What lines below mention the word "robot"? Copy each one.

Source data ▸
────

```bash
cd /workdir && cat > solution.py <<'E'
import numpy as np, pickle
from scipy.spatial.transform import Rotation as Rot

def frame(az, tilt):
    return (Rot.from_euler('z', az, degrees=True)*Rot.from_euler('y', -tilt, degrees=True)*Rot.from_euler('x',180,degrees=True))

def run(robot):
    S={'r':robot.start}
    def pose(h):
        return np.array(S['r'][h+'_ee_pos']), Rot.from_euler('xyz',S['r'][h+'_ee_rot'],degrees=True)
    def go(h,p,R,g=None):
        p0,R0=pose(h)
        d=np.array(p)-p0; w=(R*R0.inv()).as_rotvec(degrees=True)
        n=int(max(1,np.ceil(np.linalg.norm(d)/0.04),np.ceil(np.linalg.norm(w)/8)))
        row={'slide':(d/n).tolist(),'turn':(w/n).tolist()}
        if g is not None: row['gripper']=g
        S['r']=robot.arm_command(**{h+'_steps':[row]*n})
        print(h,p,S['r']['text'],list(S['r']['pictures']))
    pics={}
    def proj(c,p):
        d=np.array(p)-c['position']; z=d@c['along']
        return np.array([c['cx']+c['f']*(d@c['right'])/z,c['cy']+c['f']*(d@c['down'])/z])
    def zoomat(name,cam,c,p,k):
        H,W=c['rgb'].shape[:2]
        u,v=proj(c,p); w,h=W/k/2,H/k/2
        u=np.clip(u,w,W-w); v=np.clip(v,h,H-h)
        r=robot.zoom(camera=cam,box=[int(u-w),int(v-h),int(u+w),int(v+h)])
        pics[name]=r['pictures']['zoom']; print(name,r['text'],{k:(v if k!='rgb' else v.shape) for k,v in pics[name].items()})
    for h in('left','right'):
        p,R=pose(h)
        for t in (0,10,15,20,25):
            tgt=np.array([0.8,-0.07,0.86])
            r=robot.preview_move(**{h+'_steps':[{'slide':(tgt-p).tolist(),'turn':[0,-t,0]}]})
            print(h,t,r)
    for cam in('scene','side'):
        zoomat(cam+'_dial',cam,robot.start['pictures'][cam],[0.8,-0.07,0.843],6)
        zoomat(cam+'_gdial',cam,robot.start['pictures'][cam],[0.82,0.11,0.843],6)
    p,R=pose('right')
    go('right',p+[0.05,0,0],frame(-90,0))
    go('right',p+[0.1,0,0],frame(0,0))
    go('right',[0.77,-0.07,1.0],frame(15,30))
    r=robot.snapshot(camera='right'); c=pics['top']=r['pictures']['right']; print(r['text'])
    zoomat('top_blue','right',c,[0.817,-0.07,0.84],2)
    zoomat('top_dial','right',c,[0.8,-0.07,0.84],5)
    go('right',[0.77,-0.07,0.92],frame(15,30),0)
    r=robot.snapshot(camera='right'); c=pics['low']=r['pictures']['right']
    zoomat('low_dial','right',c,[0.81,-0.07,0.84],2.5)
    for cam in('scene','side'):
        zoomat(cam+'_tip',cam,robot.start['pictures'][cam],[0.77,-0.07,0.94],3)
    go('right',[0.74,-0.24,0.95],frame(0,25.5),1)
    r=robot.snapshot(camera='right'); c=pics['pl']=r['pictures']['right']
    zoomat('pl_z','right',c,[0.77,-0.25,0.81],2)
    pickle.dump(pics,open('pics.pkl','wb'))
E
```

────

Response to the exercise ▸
def run(robot):
    S={'r':robot.start}
        S['r']=robot.arm_command(**{h+'_steps':[row]*n})
        r=robot.zoom(camera=cam,box=[int(u-w),int(v-h),int(u+w),int(v+h)])
            r=robot.preview_move(**{h+'_steps':[{'slide':(tgt-p).tolist(),'turn':[0,-t,0]}]})
        zoomat(cam+'_dial',cam,robot.start['pictures'][cam],[0.8,-0.07,0.843],6)
        zoomat(cam+'_gdial',cam,robot.start['pictures'][cam],[0.82,0.11,0.843],6)
    r=robot.snapshot(camera='right'); c=pics['top']=r['pictures']['right']; print(r['text'])
    r=robot.snapshot(camera='right'); c=pics['low']=r['pictures']['right']
        zoomat(cam+'_tip',cam,robot.start['pictures'][cam],[0.77,-0.07,0.94],3)
    r=robot.snapshot(camera='right'); c=pics['pl']=r['pictures']['right']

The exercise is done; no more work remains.